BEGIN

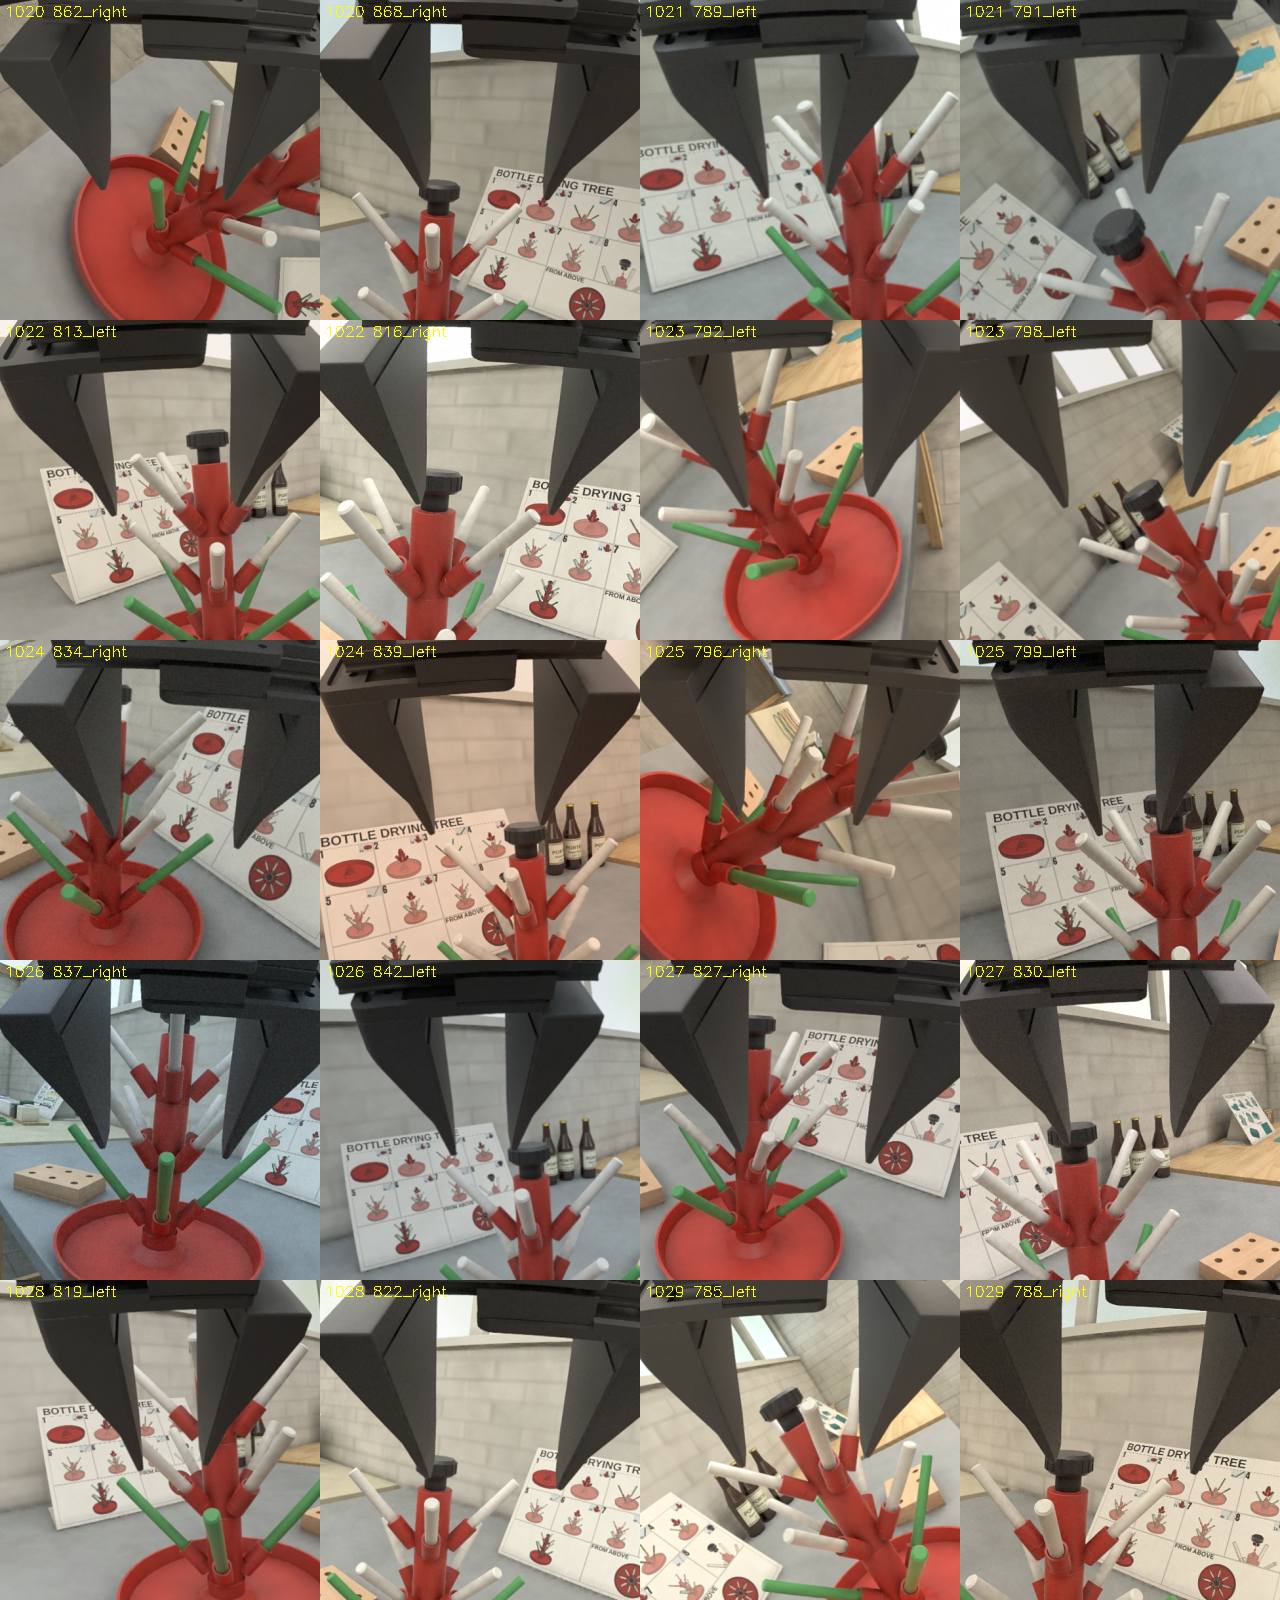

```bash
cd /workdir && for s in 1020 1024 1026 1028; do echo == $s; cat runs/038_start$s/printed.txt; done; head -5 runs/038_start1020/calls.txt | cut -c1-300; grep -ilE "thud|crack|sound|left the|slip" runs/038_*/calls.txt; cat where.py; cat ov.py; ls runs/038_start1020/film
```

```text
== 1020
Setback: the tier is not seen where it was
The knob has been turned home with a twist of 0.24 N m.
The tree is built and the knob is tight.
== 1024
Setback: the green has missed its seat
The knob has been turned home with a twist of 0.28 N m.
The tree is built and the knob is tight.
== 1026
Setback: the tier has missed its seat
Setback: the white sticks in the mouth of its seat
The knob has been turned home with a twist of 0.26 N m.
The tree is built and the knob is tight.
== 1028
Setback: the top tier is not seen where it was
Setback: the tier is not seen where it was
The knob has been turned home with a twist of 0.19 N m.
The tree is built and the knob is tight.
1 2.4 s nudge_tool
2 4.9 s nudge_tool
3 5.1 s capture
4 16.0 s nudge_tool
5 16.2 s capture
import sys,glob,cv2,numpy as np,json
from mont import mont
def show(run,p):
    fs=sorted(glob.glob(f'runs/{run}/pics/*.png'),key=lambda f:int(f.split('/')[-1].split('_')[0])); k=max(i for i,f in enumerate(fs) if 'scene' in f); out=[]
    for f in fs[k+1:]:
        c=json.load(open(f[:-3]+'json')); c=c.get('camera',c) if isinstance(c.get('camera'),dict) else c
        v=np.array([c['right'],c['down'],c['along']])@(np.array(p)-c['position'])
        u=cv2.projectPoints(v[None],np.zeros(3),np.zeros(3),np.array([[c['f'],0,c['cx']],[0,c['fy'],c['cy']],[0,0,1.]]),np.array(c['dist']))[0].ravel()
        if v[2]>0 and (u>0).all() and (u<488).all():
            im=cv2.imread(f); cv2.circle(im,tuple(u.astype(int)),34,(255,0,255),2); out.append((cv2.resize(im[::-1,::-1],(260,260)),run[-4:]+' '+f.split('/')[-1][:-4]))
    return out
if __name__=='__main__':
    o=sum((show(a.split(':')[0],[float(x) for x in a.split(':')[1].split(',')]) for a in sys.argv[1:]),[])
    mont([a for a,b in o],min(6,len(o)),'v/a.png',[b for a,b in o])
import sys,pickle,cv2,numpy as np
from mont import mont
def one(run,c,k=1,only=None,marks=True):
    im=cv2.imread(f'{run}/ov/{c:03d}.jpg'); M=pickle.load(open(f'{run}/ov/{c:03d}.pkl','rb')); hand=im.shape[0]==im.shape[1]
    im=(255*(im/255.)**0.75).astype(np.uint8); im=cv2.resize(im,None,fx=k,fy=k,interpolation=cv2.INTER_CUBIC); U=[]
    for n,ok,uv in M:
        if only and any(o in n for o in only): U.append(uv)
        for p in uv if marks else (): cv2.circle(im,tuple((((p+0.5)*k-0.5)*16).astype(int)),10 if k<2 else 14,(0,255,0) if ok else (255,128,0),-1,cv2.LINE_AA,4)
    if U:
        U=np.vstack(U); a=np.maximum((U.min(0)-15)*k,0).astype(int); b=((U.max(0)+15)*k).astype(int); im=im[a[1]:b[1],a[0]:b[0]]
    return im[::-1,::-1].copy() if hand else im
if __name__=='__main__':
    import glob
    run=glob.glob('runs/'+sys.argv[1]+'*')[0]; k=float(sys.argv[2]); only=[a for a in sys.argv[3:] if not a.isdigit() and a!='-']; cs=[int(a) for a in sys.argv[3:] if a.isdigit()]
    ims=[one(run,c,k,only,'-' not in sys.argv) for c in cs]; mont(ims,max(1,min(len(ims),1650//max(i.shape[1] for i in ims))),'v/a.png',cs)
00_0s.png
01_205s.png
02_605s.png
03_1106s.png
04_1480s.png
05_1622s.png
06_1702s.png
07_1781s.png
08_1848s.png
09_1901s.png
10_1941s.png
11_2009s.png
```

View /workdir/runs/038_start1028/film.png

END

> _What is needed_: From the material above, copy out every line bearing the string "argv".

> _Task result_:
    o=sum((show(a.split(':')[0],[float(x) for x in a.split(':')[1].split(',')]) for a in sys.argv[1:]),[])
    run=glob.glob('runs/'+sys.argv[1]+'*')[0]; k=float(sys.argv[2]); only=[a for a in sys.argv[3:] if not a.isdigit() and a!='-']; cs=[int(a) for a in sys.argv[3:] if a.isdigit()]
    ims=[one(run,c,k,only,'-' not in sys.argv) for c in cs]; mont(ims,max(1,min(len(ims),1650//max(i.shape[1] for i in ims))),'v/a.png',cs)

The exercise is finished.